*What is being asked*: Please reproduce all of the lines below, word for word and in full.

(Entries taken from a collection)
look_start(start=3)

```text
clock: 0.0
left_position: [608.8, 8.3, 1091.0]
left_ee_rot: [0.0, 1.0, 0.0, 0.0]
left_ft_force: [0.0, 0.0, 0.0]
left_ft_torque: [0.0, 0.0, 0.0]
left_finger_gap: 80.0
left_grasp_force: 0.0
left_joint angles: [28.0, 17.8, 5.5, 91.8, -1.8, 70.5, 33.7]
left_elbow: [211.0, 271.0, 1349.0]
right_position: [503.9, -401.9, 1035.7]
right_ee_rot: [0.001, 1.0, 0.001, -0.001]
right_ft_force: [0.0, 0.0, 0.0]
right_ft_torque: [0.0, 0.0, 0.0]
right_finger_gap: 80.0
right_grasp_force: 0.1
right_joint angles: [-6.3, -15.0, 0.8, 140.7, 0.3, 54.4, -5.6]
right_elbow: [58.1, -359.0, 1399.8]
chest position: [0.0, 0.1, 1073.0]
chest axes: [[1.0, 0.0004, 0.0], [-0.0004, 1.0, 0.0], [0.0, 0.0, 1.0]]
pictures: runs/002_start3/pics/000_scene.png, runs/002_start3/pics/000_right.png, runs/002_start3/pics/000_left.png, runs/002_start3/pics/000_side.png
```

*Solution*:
look_start(start=3)

```text
clock: 0.0
left_position: [608.8, 8.3, 1091.0]
left_ee_rot: [0.0, 1.0, 0.0, 0.0]
left_ft_force: [0.0, 0.0, 0.0]
left_ft_torque: [0.0, 0.0, 0.0]
left_finger_gap: 80.0
left_grasp_force: 0.0
left_joint angles: [28.0, 17.8, 5.5, 91.8, -1.8, 70.5, 33.7]
left_elbow: [211.0, 271.0, 1349.0]
right_position: [503.9, -401.9, 1035.7]
right_ee_rot: [0.001, 1.0, 0.001, -0.001]
right_ft_force: [0.0, 0.0, 0.0]
right_ft_torque: [0.0, 0.0, 0.0]
right_finger_gap: 80.0
right_grasp_force: 0.1
right_joint angles: [-6.3, -15.0, 0.8, 140.7, 0.3, 54.4, -5.6]
right_elbow: [58.1, -359.0, 1399.8]
chest position: [0.0, 0.1, 1073.0]
chest axes: [[1.0, 0.0004, 0.0], [-0.0004, 1.0, 0.0], [0.0, 0.0, 1.0]]
pictures: runs/002_start3/pics/000_scene.png, runs/002_start3/pics/000_right.png, runs/002_start3/pics/000_left.png, runs/002_start3/pics/000_side.png
```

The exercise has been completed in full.